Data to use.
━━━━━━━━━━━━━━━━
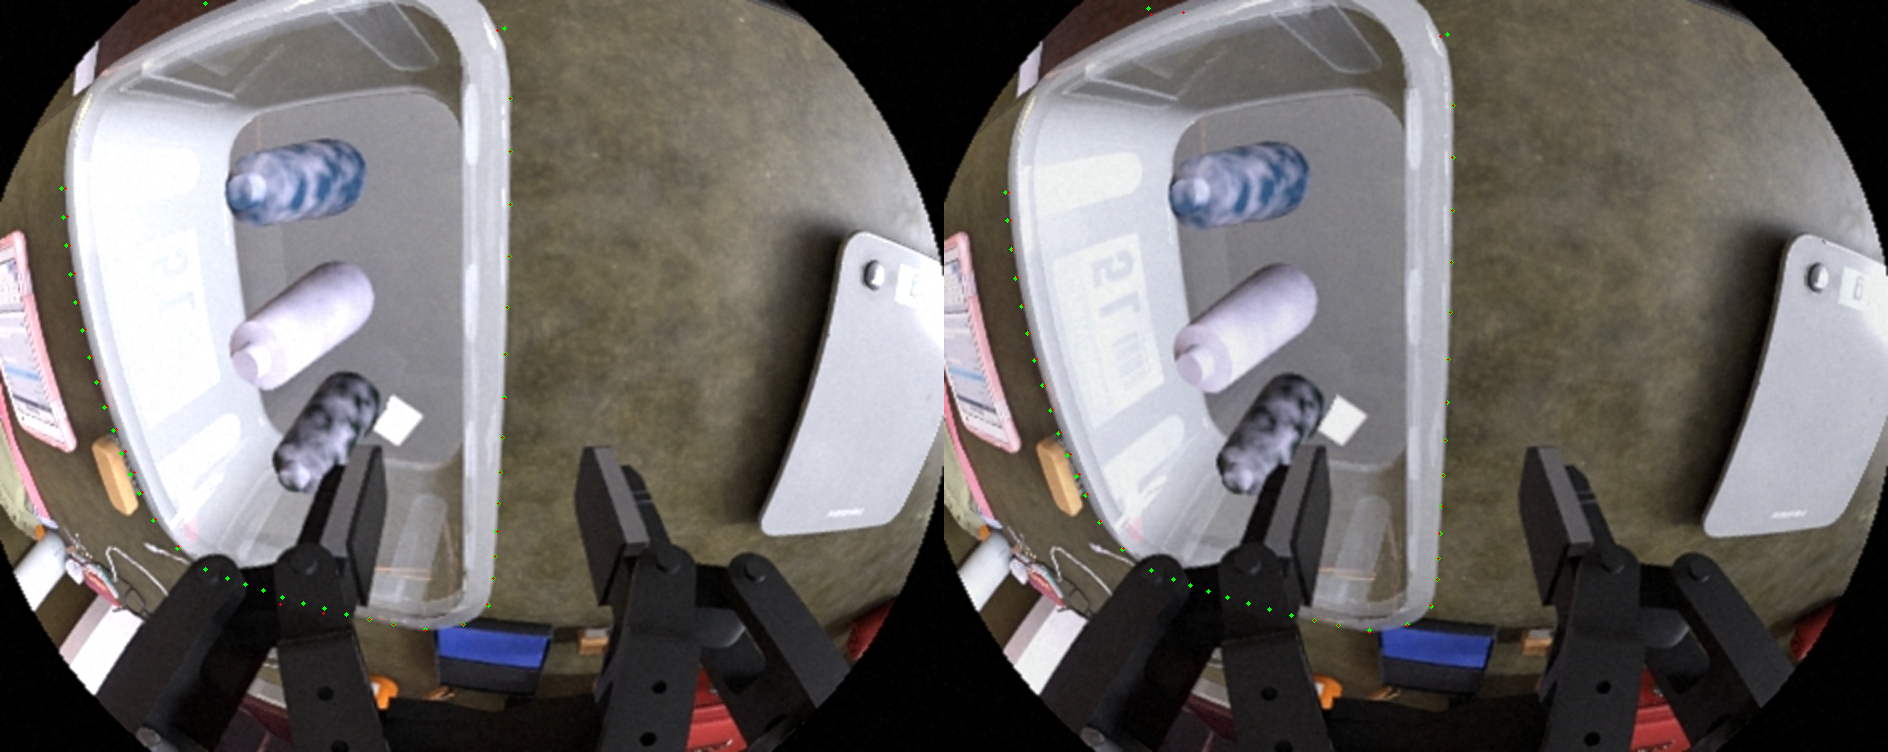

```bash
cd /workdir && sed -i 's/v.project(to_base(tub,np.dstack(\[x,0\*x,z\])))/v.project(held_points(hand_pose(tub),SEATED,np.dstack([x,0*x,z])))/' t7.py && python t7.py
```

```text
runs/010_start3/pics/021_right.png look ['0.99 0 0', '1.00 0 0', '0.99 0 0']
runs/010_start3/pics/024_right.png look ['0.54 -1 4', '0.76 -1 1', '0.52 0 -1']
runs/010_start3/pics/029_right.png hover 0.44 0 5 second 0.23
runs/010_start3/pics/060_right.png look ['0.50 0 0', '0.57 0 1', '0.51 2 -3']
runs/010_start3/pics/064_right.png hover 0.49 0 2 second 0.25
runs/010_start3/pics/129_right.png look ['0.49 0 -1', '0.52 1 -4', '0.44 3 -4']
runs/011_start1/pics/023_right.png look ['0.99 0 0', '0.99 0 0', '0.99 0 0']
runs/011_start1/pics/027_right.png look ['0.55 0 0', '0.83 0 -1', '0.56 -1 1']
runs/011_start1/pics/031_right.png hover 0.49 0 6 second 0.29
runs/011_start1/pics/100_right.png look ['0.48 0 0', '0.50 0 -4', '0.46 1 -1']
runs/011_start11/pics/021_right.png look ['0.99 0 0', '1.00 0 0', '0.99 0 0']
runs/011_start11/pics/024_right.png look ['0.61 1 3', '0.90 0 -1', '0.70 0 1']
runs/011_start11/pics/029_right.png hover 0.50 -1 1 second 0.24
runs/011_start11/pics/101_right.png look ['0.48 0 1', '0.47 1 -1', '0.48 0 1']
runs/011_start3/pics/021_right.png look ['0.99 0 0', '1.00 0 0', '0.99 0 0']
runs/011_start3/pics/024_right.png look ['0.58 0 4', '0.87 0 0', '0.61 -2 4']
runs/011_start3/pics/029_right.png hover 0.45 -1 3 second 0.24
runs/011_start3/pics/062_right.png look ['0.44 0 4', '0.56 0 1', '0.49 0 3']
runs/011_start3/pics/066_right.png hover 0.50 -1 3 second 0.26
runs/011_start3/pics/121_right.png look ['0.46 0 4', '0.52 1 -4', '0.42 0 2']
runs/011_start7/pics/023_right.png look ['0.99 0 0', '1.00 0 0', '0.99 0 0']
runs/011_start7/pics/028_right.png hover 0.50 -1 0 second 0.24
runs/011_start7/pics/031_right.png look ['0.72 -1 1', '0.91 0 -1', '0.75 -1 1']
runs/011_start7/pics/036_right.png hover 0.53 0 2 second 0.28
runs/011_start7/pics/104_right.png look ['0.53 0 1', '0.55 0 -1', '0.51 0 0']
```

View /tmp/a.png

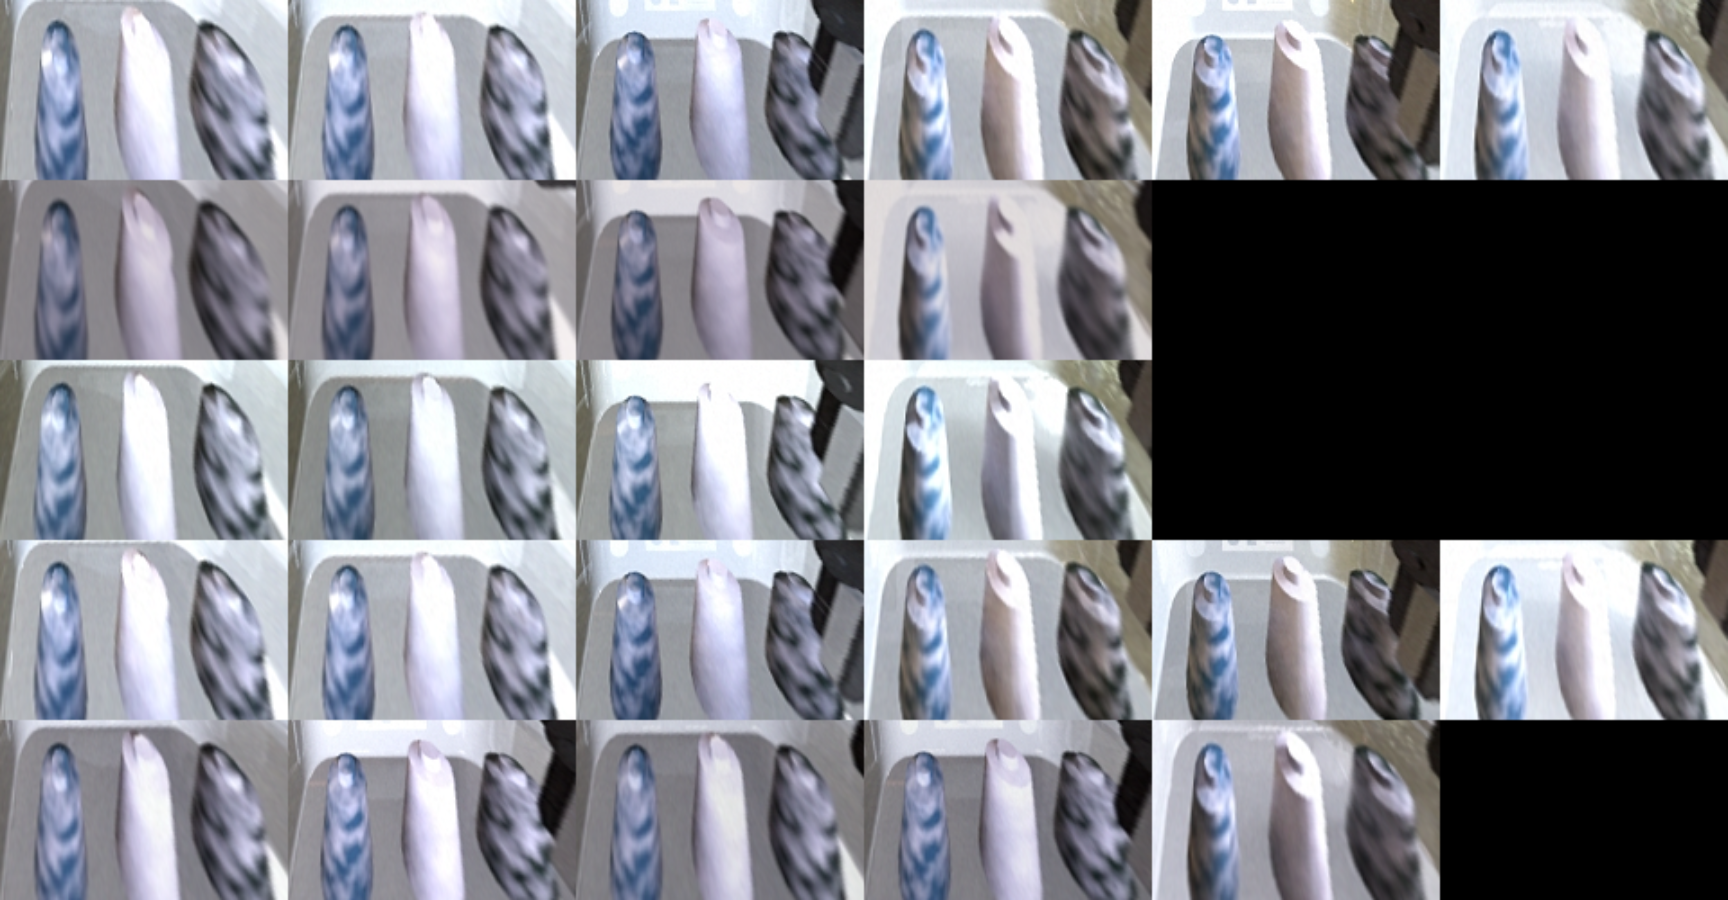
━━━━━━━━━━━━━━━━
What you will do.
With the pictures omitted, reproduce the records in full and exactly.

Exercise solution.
```bash
cd /workdir && sed -i 's/v.project(to_base(tub,np.dstack(\[x,0\*x,z\])))/v.project(held_points(hand_pose(tub),SEATED,np.dstack([x,0*x,z])))/' t7.py && python t7.py
```

```text
runs/010_start3/pics/021_right.png look ['0.99 0 0', '1.00 0 0', '0.99 0 0']
runs/010_start3/pics/024_right.png look ['0.54 -1 4', '0.76 -1 1', '0.52 0 -1']
runs/010_start3/pics/029_right.png hover 0.44 0 5 second 0.23
runs/010_start3/pics/060_right.png look ['0.50 0 0', '0.57 0 1', '0.51 2 -3']
runs/010_start3/pics/064_right.png hover 0.49 0 2 second 0.25
runs/010_start3/pics/129_right.png look ['0.49 0 -1', '0.52 1 -4', '0.44 3 -4']
runs/011_start1/pics/023_right.png look ['0.99 0 0', '0.99 0 0', '0.99 0 0']
runs/011_start1/pics/027_right.png look ['0.55 0 0', '0.83 0 -1', '0.56 -1 1']
runs/011_start1/pics/031_right.png hover 0.49 0 6 second 0.29
runs/011_start1/pics/100_right.png look ['0.48 0 0', '0.50 0 -4', '0.46 1 -1']
runs/011_start11/pics/021_right.png look ['0.99 0 0', '1.00 0 0', '0.99 0 0']
runs/011_start11/pics/024_right.png look ['0.61 1 3', '0.90 0 -1', '0.70 0 1']
runs/011_start11/pics/029_right.png hover 0.50 -1 1 second 0.24
runs/011_start11/pics/101_right.png look ['0.48 0 1', '0.47 1 -1', '0.48 0 1']
runs/011_start3/pics/021_right.png look ['0.99 0 0', '1.00 0 0', '0.99 0 0']
runs/011_start3/pics/024_right.png look ['0.58 0 4', '0.87 0 0', '0.61 -2 4']
runs/011_start3/pics/029_right.png hover 0.45 -1 3 second 0.24
runs/011_start3/pics/062_right.png look ['0.44 0 4', '0.56 0 1', '0.49 0 3']
runs/011_start3/pics/066_right.png hover 0.50 -1 3 second 0.26
runs/011_start3/pics/121_right.png look ['0.46 0 4', '0.52 1 -4', '0.42 0 2']
runs/011_start7/pics/023_right.png look ['0.99 0 0', '1.00 0 0', '0.99 0 0']
runs/011_start7/pics/028_right.png hover 0.50 -1 0 second 0.24
runs/011_start7/pics/031_right.png look ['0.72 -1 1', '0.91 0 -1', '0.75 -1 1']
runs/011_start7/pics/036_right.png hover 0.53 0 2 second 0.28
runs/011_start7/pics/104_right.png look ['0.53 0 1', '0.55 0 -1', '0.51 0 0']
```

View /tmp/a.png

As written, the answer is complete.